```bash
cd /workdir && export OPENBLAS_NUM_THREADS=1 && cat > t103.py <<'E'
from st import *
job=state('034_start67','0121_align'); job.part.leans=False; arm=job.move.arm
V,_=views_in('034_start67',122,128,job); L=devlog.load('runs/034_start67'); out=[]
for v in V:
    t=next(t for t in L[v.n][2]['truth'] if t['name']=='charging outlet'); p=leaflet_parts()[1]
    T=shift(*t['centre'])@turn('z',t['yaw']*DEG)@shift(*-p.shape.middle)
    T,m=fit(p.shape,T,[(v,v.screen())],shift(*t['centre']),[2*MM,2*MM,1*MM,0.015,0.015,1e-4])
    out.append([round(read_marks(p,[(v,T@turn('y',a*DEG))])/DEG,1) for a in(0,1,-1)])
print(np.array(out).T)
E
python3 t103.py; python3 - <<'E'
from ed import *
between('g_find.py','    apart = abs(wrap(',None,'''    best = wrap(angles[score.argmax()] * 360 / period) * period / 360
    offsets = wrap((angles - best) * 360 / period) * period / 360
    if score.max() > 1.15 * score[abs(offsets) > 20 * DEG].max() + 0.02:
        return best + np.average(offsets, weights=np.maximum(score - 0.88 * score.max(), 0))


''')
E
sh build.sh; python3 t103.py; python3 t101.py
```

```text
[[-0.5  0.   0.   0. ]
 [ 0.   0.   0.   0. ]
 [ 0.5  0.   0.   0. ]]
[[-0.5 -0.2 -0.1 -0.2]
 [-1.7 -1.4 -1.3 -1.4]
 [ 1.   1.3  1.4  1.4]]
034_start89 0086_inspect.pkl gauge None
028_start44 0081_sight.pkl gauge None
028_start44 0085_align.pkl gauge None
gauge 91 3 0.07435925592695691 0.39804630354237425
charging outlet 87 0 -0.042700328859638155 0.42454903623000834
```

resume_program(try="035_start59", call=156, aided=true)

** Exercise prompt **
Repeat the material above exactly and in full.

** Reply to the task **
```bash
cd /workdir && export OPENBLAS_NUM_THREADS=1 && cat > t103.py <<'E'
from st import *
job=state('034_start67','0121_align'); job.part.leans=False; arm=job.move.arm
V,_=views_in('034_start67',122,128,job); L=devlog.load('runs/034_start67'); out=[]
for v in V:
    t=next(t for t in L[v.n][2]['truth'] if t['name']=='charging outlet'); p=leaflet_parts()[1]
    T=shift(*t['centre'])@turn('z',t['yaw']*DEG)@shift(*-p.shape.middle)
    T,m=fit(p.shape,T,[(v,v.screen())],shift(*t['centre']),[2*MM,2*MM,1*MM,0.015,0.015,1e-4])
    out.append([round(read_marks(p,[(v,T@turn('y',a*DEG))])/DEG,1) for a in(0,1,-1)])
print(np.array(out).T)
E
python3 t103.py; python3 - <<'E'
from ed import *
between('g_find.py','    apart = abs(wrap(',None,'''    best = wrap(angles[score.argmax()] * 360 / period) * period / 360
    offsets = wrap((angles - best) * 360 / period) * period / 360
    if score.max() > 1.15 * score[abs(offsets) > 20 * DEG].max() + 0.02:
        return best + np.average(offsets, weights=np.maximum(score - 0.88 * score.max(), 0))


''')
E
sh build.sh; python3 t103.py; python3 t101.py
```

```text
[[-0.5  0.   0.   0. ]
 [ 0.   0.   0.   0. ]
 [ 0.5  0.   0.   0. ]]
[[-0.5 -0.2 -0.1 -0.2]
 [-1.7 -1.4 -1.3 -1.4]
 [ 1.   1.3  1.4  1.4]]
034_start89 0086_inspect.pkl gauge None
028_start44 0081_sight.pkl gauge None
028_start44 0085_align.pkl gauge None
gauge 91 3 0.07435925592695691 0.39804630354237425
charging outlet 87 0 -0.042700328859638155 0.42454903623000834
```

resume_program(try="035_start59", call=156, aided=true)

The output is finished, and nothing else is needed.